Cardiac Catheterization and Coronary Angiography (L26880) R (#2) (effective 12/01/2008)

(A) This LCD was revised in response to reconsideration requests to correct the section on extra-cardiac angiography to: (1) clarify that the LCD applied only to extra-cardiac angiography performed during the same encounter as cardiac catheterization; (2) clarify the difference between the selective and nonselective cardiac angiography services; and (3) include additional ICD-9-CM diagnosis codes that support the medical necessity of the selective extra-cardiac catheterization.

(B) The ICD-9-CM Codes that Support Medical Necessity subsection for left ventricular catheterization was revised to exclude the reference to coronary/bypass angiography since the specific CPT codes for these services were not identified.

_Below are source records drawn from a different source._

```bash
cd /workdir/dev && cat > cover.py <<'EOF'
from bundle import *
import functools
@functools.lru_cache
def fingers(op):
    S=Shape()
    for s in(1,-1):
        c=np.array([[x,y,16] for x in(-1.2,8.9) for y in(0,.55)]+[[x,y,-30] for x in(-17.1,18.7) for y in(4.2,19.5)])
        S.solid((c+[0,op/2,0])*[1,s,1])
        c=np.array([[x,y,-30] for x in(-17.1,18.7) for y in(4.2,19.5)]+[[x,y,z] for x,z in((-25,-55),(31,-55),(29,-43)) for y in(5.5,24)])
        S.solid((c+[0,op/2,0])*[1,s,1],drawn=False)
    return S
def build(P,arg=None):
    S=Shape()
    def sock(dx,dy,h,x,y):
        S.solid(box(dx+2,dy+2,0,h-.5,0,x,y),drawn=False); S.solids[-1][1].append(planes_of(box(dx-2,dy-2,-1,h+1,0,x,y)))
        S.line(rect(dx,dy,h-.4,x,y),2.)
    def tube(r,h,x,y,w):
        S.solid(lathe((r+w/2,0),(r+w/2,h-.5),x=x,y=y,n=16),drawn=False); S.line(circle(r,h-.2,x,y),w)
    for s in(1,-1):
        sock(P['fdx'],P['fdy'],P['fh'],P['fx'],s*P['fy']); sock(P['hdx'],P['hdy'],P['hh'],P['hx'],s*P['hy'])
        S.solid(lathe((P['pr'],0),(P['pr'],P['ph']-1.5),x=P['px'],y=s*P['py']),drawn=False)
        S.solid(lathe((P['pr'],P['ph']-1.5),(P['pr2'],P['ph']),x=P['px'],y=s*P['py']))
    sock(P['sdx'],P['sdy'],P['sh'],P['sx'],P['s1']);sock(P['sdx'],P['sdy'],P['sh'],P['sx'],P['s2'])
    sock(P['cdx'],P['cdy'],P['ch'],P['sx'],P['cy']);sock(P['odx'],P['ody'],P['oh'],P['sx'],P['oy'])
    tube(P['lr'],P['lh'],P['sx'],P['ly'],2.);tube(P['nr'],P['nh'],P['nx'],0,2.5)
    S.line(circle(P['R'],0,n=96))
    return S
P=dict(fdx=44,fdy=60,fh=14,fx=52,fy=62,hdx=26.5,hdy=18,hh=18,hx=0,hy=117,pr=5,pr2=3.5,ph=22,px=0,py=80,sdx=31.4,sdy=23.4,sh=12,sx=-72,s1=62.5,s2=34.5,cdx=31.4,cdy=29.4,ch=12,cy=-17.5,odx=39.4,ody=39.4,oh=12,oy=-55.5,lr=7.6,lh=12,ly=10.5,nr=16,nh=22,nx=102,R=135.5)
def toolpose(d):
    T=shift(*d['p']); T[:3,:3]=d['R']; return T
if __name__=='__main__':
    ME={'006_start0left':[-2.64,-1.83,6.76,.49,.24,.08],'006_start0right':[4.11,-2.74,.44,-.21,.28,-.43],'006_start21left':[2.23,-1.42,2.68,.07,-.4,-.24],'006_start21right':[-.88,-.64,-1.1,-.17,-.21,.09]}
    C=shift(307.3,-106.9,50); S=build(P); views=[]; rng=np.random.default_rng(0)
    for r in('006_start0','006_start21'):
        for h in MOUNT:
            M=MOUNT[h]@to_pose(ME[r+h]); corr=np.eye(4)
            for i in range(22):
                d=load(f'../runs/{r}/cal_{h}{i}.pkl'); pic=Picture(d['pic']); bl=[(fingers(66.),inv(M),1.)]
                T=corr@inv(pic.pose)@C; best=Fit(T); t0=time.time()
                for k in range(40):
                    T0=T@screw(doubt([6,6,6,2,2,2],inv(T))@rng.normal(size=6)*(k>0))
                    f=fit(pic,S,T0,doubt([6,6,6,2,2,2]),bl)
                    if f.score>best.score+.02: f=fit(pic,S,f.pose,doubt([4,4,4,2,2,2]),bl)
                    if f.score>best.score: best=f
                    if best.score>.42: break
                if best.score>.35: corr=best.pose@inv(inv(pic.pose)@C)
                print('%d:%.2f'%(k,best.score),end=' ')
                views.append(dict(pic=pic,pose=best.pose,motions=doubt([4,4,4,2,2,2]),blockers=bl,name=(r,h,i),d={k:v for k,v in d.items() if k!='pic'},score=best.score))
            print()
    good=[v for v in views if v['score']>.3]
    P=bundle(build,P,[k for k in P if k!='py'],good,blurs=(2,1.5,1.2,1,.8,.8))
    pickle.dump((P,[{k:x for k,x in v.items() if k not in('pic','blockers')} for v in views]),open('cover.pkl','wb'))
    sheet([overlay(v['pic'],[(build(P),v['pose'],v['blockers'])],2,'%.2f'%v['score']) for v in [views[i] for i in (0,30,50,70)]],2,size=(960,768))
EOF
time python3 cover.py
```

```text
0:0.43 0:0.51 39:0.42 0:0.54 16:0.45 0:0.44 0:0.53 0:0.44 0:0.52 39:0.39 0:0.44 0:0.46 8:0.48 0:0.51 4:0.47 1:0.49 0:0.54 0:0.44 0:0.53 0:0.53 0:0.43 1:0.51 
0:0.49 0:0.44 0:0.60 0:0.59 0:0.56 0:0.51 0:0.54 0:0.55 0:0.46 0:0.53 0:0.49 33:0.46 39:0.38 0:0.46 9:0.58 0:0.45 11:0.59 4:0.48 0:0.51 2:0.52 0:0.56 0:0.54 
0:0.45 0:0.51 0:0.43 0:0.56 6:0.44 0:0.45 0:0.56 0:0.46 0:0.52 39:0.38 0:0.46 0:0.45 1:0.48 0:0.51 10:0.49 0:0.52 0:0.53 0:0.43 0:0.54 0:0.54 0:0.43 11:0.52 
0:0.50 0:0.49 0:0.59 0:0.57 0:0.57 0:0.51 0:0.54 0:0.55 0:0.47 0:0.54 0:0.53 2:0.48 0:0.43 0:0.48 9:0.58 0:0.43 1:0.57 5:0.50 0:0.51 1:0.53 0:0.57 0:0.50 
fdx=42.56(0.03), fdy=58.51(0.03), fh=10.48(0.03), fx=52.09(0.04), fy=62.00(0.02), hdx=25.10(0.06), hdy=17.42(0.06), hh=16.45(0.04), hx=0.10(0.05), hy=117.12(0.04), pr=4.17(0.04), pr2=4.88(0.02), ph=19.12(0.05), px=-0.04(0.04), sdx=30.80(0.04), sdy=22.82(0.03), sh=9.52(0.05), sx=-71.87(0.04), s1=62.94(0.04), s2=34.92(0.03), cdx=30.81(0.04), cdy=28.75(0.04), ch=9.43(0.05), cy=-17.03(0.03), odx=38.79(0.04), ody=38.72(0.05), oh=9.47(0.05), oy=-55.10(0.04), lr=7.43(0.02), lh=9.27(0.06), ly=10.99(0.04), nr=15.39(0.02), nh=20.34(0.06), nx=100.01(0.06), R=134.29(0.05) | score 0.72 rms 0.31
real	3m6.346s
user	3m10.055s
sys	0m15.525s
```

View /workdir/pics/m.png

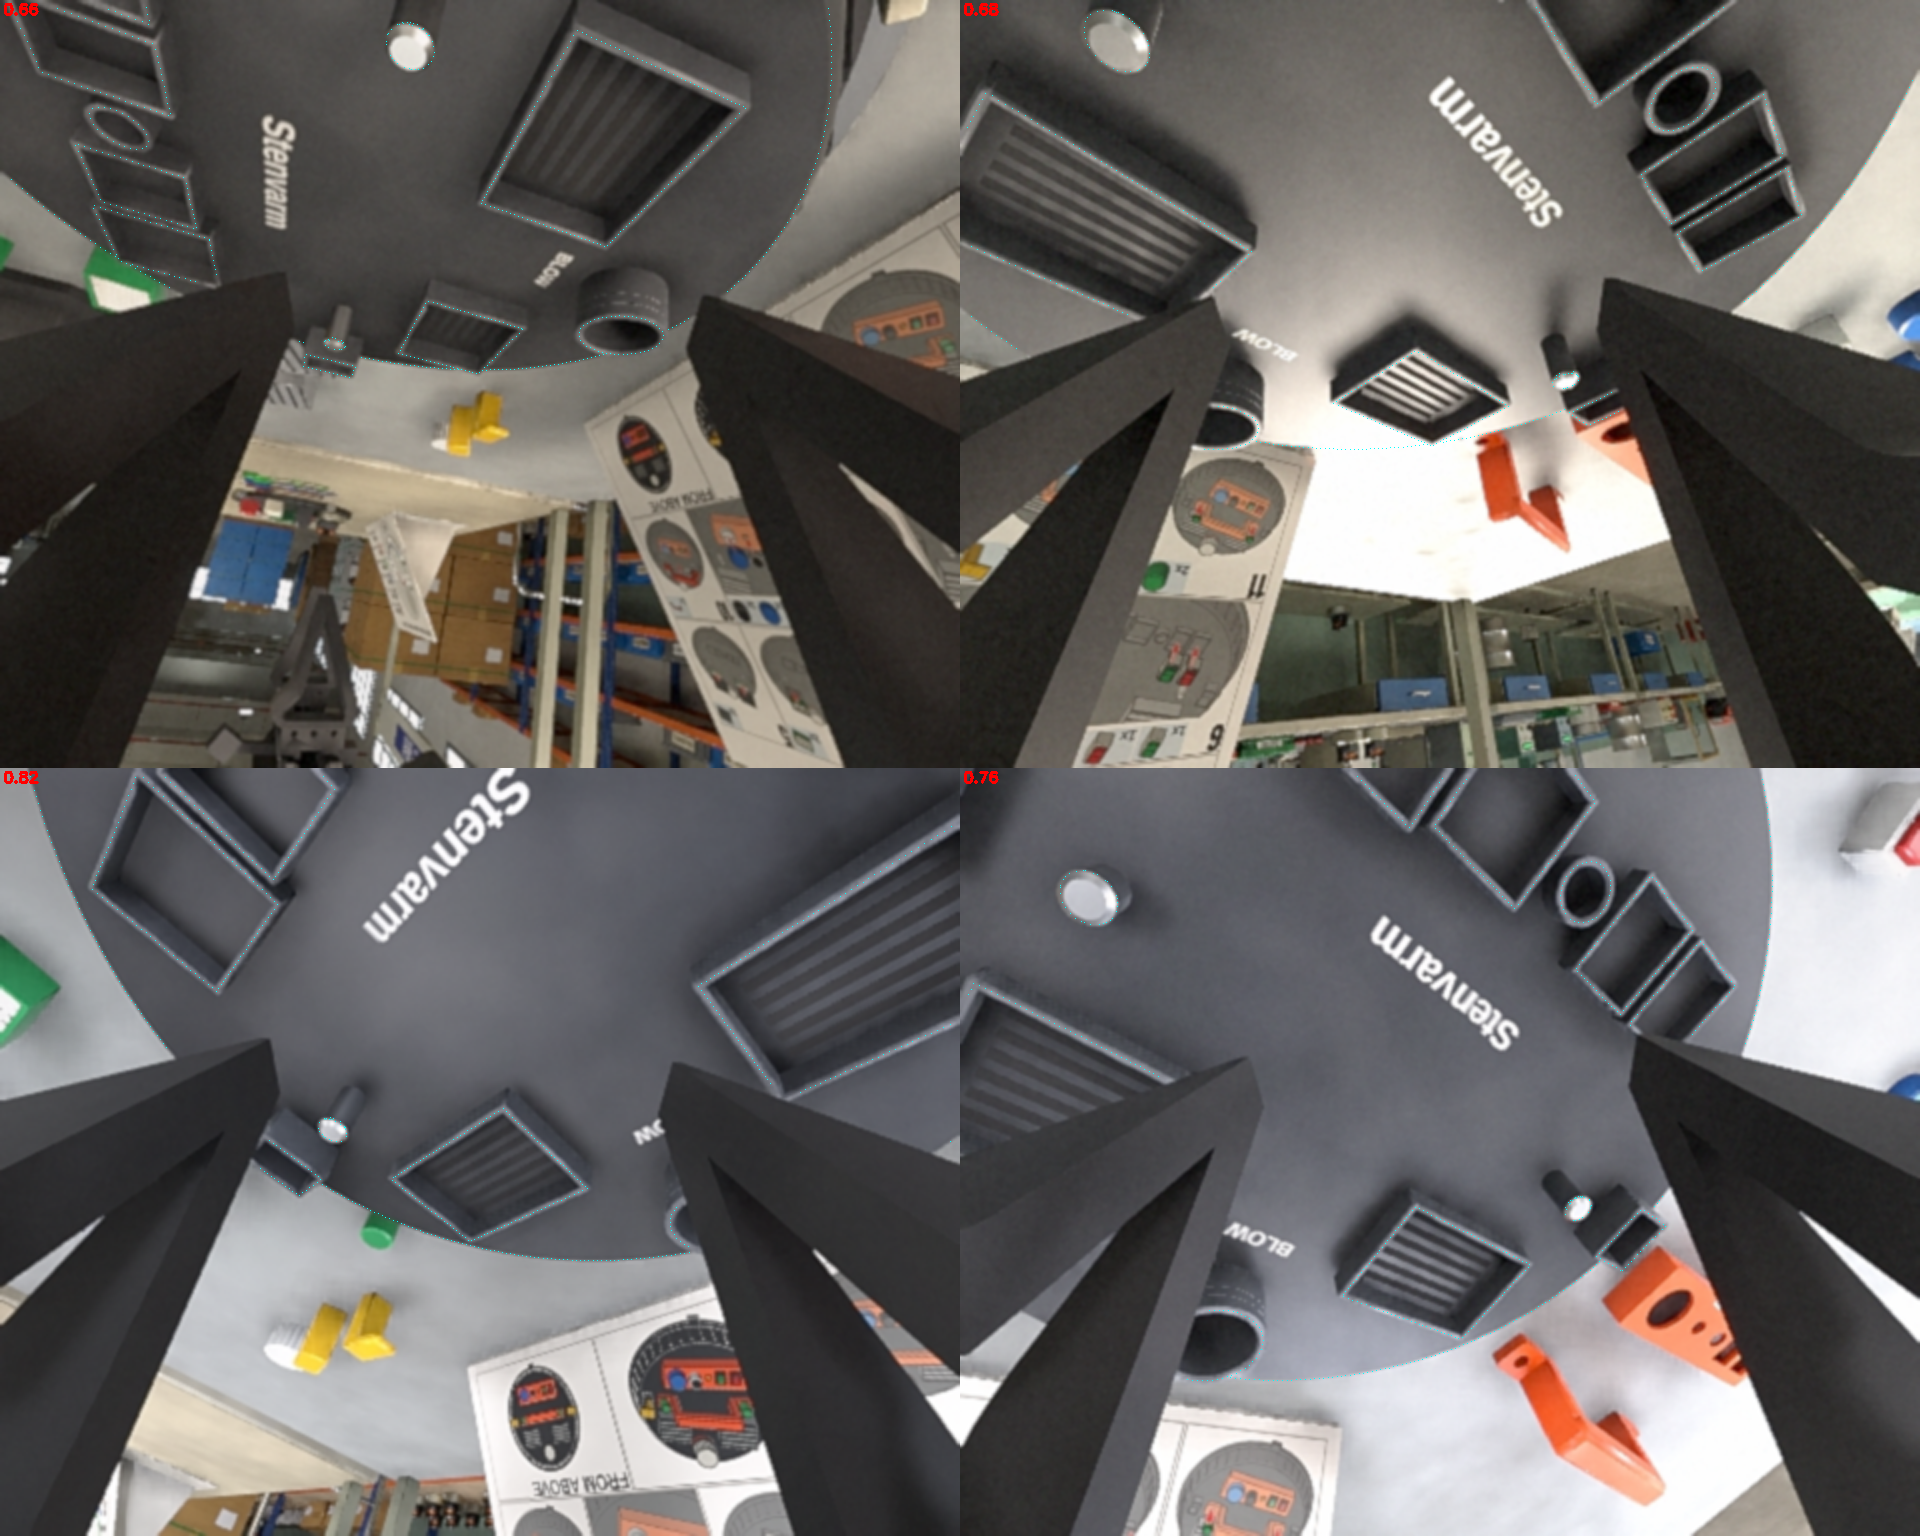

(C) ICD-9-CM code V67.09 was added to the diagnoses supporting medical necessity for right and left heart catheterization and endomyocardial biopsy.

(D) This revision is retroactive to the original date of implementation of this LCD (July 1, 2008 for all of National Government Services jurisdictions, including contracts 00803 and 00308; or the specific transition date for each region into J-13, as noted above).

No additional comment or notice periods required and none given.

Cardiac Catheterization and Coronary Angiography SIA (A46193) article will be published December 1, 2008.

Revision (#3):
(A) This article was revised in response to reconsideration requests to correct the section on extra-cardiac angiography to: (1) clarify that the LCD applied only to extra-cardiac angiography performed during the same encounter as cardiac catheterization; (2) clarify the difference between the selective and non-selective extra-cardiac angiography services; and (3) include additional ICD-9-CM diagnosis codes that support the medical necessity of the selective extra-cardiac catheterization.

(B) This revision is retroactive to the original date of implementation of this LCD (July 1, 2008 for all of National Government Services jurisdictions, including contracts 00803 and 00308; or the specific transition date for each region into J-13, as noted above).